John Giza at 11:10AM on Sep 28th 2007
88. Mo, You should be ashamed of yourself. You should be grateful that someone puts up with your sorry ass! If you don't like something she is doing, tell her and ask her to do it your way in your house , it is that simple! To put this on your blog and whimper inconsolably is reprehesible! Time for a med check and to up your sessions to 5 times a week and to graduate from Dr. Saguaro to Dr. Prickly Pear. You need industrial strength humiliation and degradation to achieve a properly shame-filled life!

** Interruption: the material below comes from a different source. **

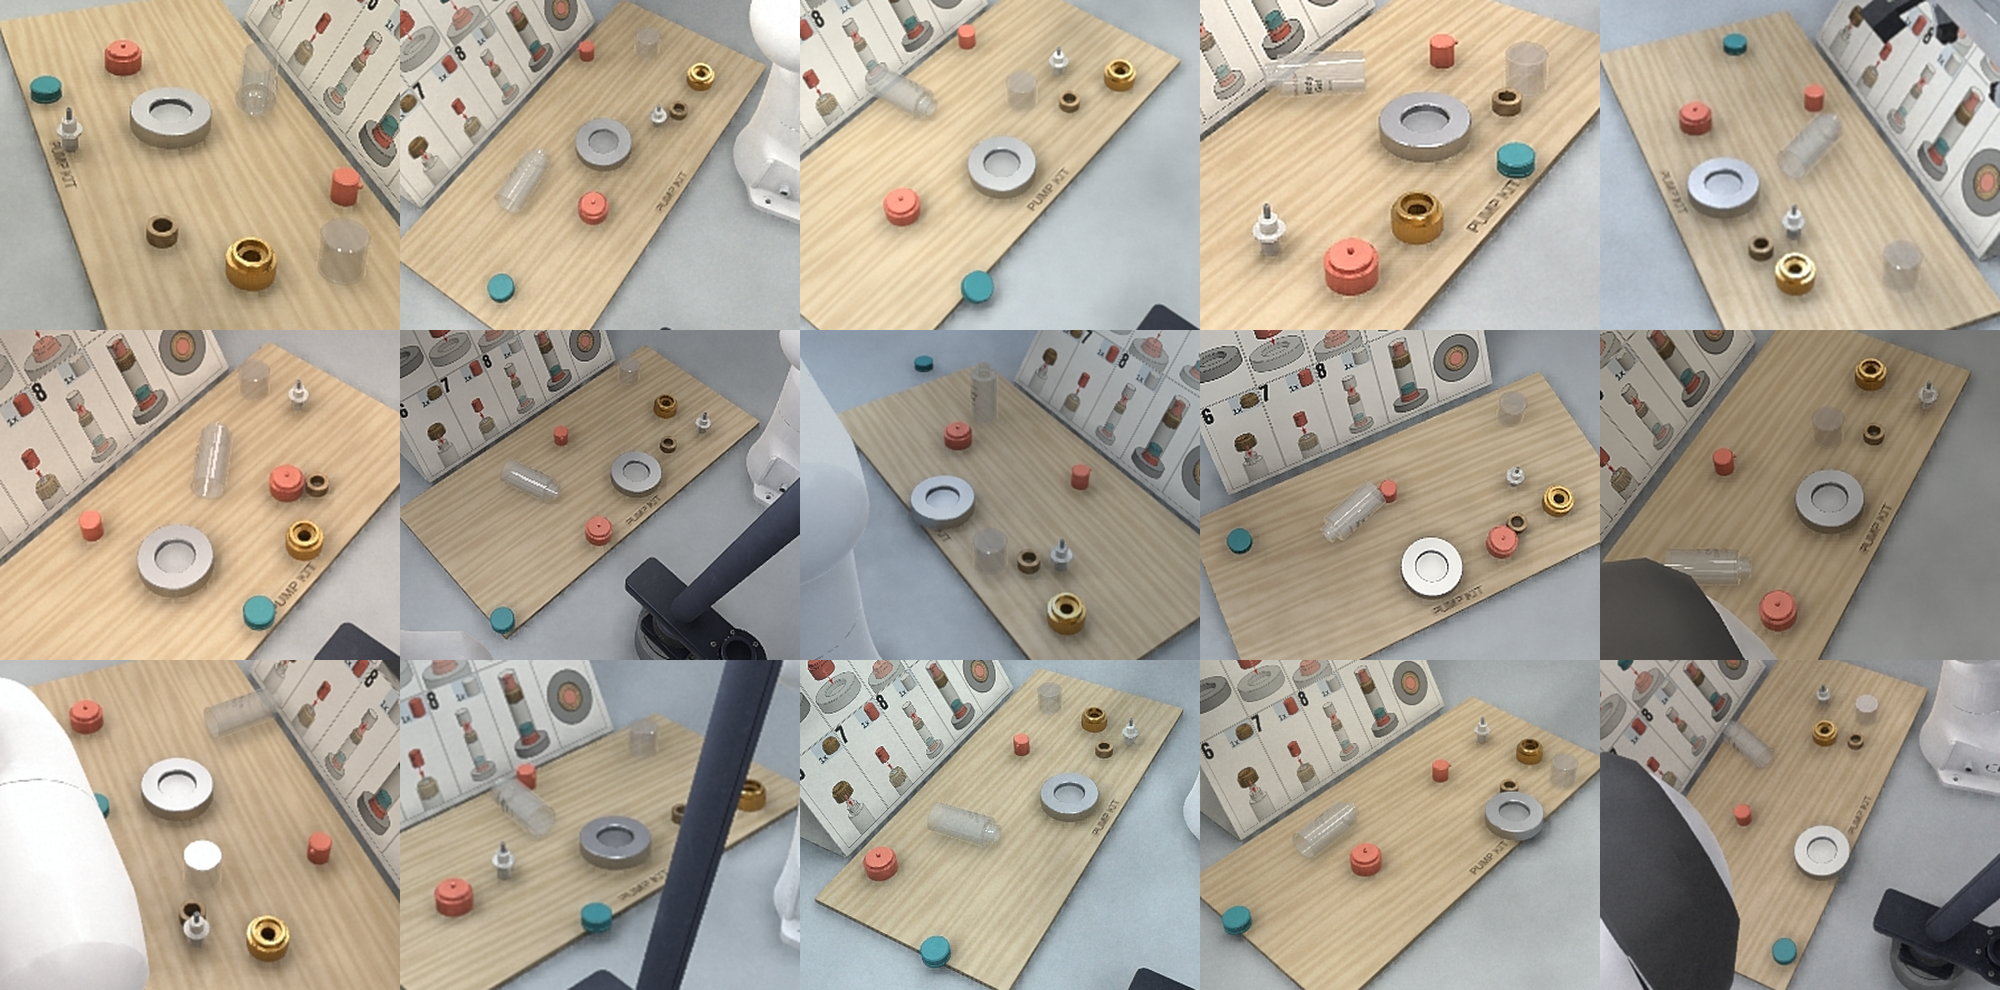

Todd at 10:25PM on Sep 28th 2007
89. Why do I feel a Polish joke in here somewhere? I'm Polish, don't you worry. Anyway, here's what you do if you insist of having someone else come in and clean your apartment (what's that about anyway?) - when you give her the money, put a nice note in an envelope with the cash (or check? money order? food stamps?) telling her that you appreciate what she's doing for you (Who LIKES cleaning after people?) however, "would you use cleaning solution on the floor, and check on the bushes outside to make sure they aren't full of cigarettes or animals or something." And perhaps tell her you will provide the cleaning materials for her, and maybe a small gift if she actually does it. You don't even have to confront her directly, just use the note to do the talking. Make sure you write on there "If you have any questions, don't hesitate to ask!" You have to be nice to service people, because they really don't want to clean up after people who are too busy to use their oven. :)
angryrose at 2:53AM on Sep 29th 2007
90. are you serious? i think you're being way too picky and you should just be happy that you can afford a cleaning lady.
since you can afford it, but still complain like a girl.......quit wringing your hands about it and just talk to the lady already. if she doesn't get it then hire somebody else.